In January of 2019, the circuit court held a hearing and heard evidence that petitioner did not fully participate in her improvement period. Testimony established that petitioner participated in 113 random drug screenings and was positive for controlled substances, other than her prescribed buprenorphine, on four occasions. The most recent positive drug screen was in October of 2018, after the DHHR had provided petitioner with services for eleven months. Further testimony showed that petitioner missed four individualized parenting classes, but was otherwise generally compliant with the provider. In regard to supervised visitation, petitioner attended only half of the scheduled visits. Petitioner admitted that four months was her longest period of sobriety during the proceedings and acknowledged that she failed to participate in random drug screening since early December of 2018. Ultimately, the circuit court found that petitioner was not successful in her post-adjudicatory improvement period due to her partial compliance with services; however, the circuit court directed that the DHHR continue to provide petitioner services until the dispositional hearing.

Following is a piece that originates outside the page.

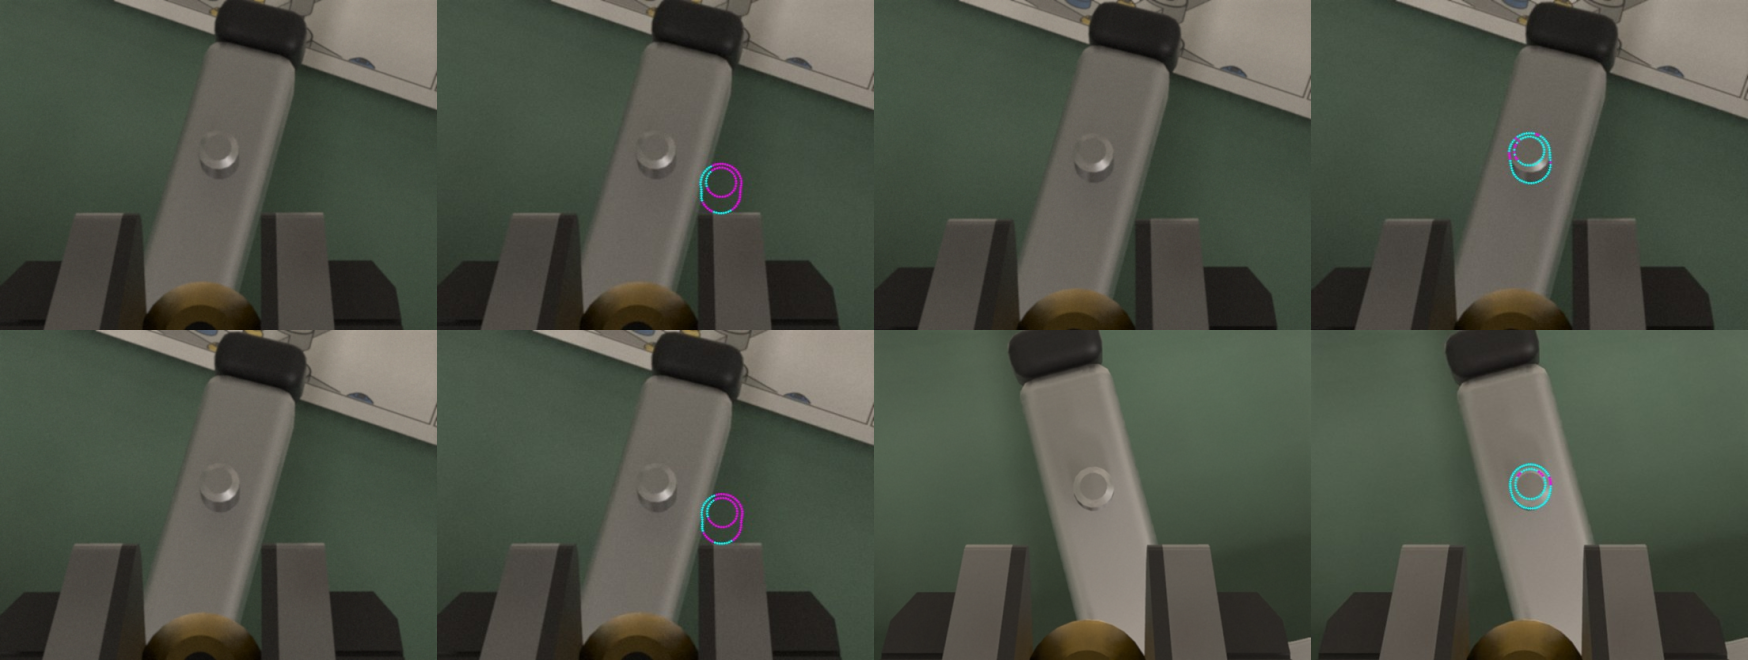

The circuit court held the final dispositional hearing in February of 2019. According to the testimony presented, a multidisciplinary team (“MDT”) meeting was held in early February. During the MDT meeting, the parties expressed concern regarding petitioner’s recent lack of consistent drug screening, and, in response, petitioner agreed to submit to a drug screen every day until the final dispositional hearing. However, at the dispositional hearing, petitioner testified that she did not submit to any further drug screening following the MDT. The circuit court found that petitioner participated in only two drug screens since the hearing in January of 2019. Ultimately, the circuit court found that petitioner did not demonstrate that she was likely to fully participate in an additional improvement period and further found that it was not in the children’s best interests that she be granted an additional improvement period. Finally, the circuit court found that there

2 was no reasonable likelihood that the conditions of abuse and neglect could be substantially corrected in the near future. Accordingly, the circuit court terminated petitioner’s parental rights by its March 8, 2019, order. Petitioner now appeals that order.2

The Court has previously held:

“Although conclusions of law reached by a circuit court are subject to de novo review, when an action, such as an abuse and neglect case, is tried upon the facts without a jury, the circuit court shall make a determination based upon the evidence and shall make findings of fact and conclusions of law as to whether such child is abused or neglected. These findings shall not be set aside by a reviewing court unless clearly erroneous. A finding is clearly erroneous when, although there is evidence to support the finding, the reviewing court on the entire evidence is left with the definite and firm conviction that a mistake has been committed. However, a reviewing court may not overturn a finding simply because it would have decided the case differently, and it must affirm a finding if the circuit court’s account of the evidence is plausible in light of the record viewed in its entirety.” Syl. Pt.